Dona de uma rica trajetória que se confunde com a história do samba, a cantora e compositora tornou-se, por mérito, estrela das celebrações do gênero.
Garantido em qualquer lista séria dos melhores sambas enredo de todos os tempos. Os Cinco Bailes da História do Rio embalou o desfile do Império Serrano no Carnaval de 1965. Silas de Oliveira ( 1916-1972 ) dividiu a autoria do clássico com o amigo Bacalhau e uma pioneira: ao entrar na parceria, Dona Ivone Lara notabilizou-se como a primeira mulher a integrar a ala de compositores de uma escola da elite do Carnaval – e a primeira a emplacar um samba na avenida. Essa é uma das muitas proezas acumuladas pela cantora e compositora. Filha de João, violeiro amador, e de Emerentina, cantora do rancho flor de Abacate. Yvonne ( o Y e o N dobrado posteriormente sumiram do nome artístico ) perdeu o pai aos 2 anos e a mãe aos 16. Não teve vida fácil, portanto.
Em seus tempos de internato, na escola Orsina da Fonseca, a jovem órfã passava os fins de semana na casa do tio Dionísio. A música então atacava em duas frentes. No coro das alunas , o registro de contrato da menina chamou a atenção da professora Lucília Guimarães, mulher do maestro Heitor Villa-Lobos. Em Inhaúma, no quintal do tio, a diversão vinha de rodas animadas por bambas como Pixinguinha e Jacob do Bandolim . Entre o orfeão do mestre Villa e os festejos do fim de semana, venceu o samba. À vontade no ambiente masculino dos compositores de quadras e terreiros, Dona Ivone Lara saiu-se melhor do que muito marmanjo, mesmo desdobrando-se em tripla jornada. Por décadas, ela dividiu a música com as tarefas de dona de casa – mulher do ciumento Oscar, mãe de Odir e Alfredo - e o trabalho de carteira assinada.

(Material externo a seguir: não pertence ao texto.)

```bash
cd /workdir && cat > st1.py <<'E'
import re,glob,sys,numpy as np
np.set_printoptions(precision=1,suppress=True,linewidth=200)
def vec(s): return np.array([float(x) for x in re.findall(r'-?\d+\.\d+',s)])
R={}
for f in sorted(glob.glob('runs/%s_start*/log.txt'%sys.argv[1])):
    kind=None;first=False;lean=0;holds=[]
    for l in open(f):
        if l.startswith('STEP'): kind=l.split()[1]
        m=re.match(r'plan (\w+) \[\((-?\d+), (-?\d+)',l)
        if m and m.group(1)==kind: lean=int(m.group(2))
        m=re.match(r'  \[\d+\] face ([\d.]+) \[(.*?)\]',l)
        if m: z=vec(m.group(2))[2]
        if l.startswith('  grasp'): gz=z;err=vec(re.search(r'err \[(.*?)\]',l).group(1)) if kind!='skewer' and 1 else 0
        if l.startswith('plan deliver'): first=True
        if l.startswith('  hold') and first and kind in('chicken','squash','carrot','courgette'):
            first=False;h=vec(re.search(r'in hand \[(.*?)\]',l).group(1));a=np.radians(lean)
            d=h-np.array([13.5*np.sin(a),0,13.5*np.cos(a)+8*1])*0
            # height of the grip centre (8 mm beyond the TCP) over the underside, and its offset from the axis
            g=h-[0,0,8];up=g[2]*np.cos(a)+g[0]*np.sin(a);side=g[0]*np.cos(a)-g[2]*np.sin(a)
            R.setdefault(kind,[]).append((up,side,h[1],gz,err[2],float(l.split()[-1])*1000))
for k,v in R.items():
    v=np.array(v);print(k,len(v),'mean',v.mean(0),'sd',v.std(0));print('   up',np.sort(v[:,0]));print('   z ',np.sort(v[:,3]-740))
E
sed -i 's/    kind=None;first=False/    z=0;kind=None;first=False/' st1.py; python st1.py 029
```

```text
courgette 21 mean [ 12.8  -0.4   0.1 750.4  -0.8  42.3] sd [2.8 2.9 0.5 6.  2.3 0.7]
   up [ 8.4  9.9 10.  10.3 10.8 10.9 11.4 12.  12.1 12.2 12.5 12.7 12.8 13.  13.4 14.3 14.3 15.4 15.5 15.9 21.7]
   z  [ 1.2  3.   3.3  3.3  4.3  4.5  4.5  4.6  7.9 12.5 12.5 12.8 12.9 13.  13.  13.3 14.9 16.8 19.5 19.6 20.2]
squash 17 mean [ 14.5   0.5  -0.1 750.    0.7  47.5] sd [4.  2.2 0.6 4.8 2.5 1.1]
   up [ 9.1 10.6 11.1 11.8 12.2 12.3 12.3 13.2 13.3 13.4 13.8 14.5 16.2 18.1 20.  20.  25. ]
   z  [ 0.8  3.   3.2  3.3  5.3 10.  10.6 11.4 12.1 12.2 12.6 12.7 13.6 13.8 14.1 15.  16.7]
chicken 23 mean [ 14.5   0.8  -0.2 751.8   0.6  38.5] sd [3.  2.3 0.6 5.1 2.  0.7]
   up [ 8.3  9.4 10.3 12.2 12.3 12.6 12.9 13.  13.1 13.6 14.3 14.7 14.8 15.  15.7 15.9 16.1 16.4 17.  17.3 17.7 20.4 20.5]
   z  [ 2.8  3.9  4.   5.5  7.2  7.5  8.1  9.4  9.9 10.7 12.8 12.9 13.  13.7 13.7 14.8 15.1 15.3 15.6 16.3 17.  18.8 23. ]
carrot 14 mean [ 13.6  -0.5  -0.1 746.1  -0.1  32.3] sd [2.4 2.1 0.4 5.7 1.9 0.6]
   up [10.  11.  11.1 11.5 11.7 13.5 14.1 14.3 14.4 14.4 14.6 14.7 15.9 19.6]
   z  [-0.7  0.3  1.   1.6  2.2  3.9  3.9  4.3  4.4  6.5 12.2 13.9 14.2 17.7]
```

A enfermeira e assistente social Ivone atendeu pacientes ao lado do psiquiatra Nise da Silveira na Colônia Juliano Moreira, em Jacarepaguá. “Ela era uma pessoa boa . Seus ensinamentos me orientaram até hoje“, contou. Em 1977 , após 37 anos , aposentou-se . Na segunda metade dos anos 70, já havia gravado em coletâneas e conquistado prestígio como compositora. Músicas com seu maior parceiro, Delcio Carvalho ( 1939-2013) , estouraram em discos de nomes como Beth Carvalho, Clara Nunes e Roberto Ribeiro, Sonho Meu, famosa criação da dupla, entrou no repertório Álibi (1978 ), o primeiro LP de Maria Bethânia a ultrapassar a marca de 1 milhão de cópias vendidas. Em 1978, aos 56 anos, aposentada e viúva, Ivone Lara gravou seu primeiro disco solo, Samba , Minha Verdade , Samba , Minha Raiz. O resto é história, uma bela história, muito apropriadamente comemorada junto ao centenário do samba. Na cadeira de rodas, companhia constante, a artista esteve em Brasília em 7 de novembro para receber a Ordem do Mérito Cultural em rara cerimônia descontraída realizada neste ano no Palácio do Planalto. Na última terça, 6 , foi aplaudida de pé no anúncio dos Cariocas do Ano celebrados por VEJA RIO. “Gosto de festa desde criança" ela diz. Sobre seu pioneirismo e seu talento , desconversa . “Não penso nisso , não . Eu tive vontade , quis fazer , fui lá e fiz“. Não tem meu pé me dói: o samba é mulher e se chama Ivone Lara.